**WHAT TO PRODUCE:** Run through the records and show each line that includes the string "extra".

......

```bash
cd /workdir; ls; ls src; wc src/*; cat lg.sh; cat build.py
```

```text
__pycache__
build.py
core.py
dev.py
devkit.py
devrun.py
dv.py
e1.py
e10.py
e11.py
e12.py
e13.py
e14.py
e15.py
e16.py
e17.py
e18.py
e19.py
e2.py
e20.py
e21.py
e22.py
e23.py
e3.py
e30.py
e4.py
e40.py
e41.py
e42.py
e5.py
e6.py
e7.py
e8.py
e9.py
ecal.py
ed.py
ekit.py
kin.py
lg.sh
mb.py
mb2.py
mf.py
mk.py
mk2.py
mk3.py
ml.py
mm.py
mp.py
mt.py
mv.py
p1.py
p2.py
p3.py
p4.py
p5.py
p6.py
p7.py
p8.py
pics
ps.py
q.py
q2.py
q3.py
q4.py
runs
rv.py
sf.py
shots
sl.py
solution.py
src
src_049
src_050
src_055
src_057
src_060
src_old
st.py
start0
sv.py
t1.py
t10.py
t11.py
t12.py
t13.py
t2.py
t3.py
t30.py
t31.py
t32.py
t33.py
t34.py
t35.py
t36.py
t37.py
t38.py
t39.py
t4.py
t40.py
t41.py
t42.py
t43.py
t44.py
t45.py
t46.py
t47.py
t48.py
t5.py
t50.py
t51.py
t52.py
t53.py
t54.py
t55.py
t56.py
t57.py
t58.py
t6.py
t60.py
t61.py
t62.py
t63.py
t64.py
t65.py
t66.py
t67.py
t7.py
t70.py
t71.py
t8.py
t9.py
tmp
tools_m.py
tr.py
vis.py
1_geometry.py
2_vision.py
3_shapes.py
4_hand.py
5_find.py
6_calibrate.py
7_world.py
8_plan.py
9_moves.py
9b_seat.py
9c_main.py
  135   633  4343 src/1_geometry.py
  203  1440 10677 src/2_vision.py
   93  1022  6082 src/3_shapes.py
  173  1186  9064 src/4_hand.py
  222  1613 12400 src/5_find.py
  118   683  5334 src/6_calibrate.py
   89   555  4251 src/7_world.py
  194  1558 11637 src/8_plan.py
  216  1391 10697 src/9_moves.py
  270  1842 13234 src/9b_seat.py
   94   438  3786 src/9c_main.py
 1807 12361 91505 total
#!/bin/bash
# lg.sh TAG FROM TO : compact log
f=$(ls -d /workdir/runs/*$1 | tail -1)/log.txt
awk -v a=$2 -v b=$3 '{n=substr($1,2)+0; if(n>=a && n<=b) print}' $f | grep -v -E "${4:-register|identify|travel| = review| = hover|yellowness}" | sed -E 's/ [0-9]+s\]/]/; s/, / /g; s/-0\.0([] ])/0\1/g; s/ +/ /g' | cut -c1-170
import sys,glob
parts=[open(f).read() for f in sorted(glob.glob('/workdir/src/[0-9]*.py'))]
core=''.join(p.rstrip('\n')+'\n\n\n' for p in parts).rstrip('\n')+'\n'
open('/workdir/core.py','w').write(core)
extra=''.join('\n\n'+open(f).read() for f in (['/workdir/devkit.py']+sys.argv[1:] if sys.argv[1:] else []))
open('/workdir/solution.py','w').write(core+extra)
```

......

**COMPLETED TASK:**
extra=''.join('\n\n'+open(f).read() for f in (['/workdir/devkit.py']+sys.argv[1:] if sys.argv[1:] else []))
open('/workdir/solution.py','w').write(core+extra)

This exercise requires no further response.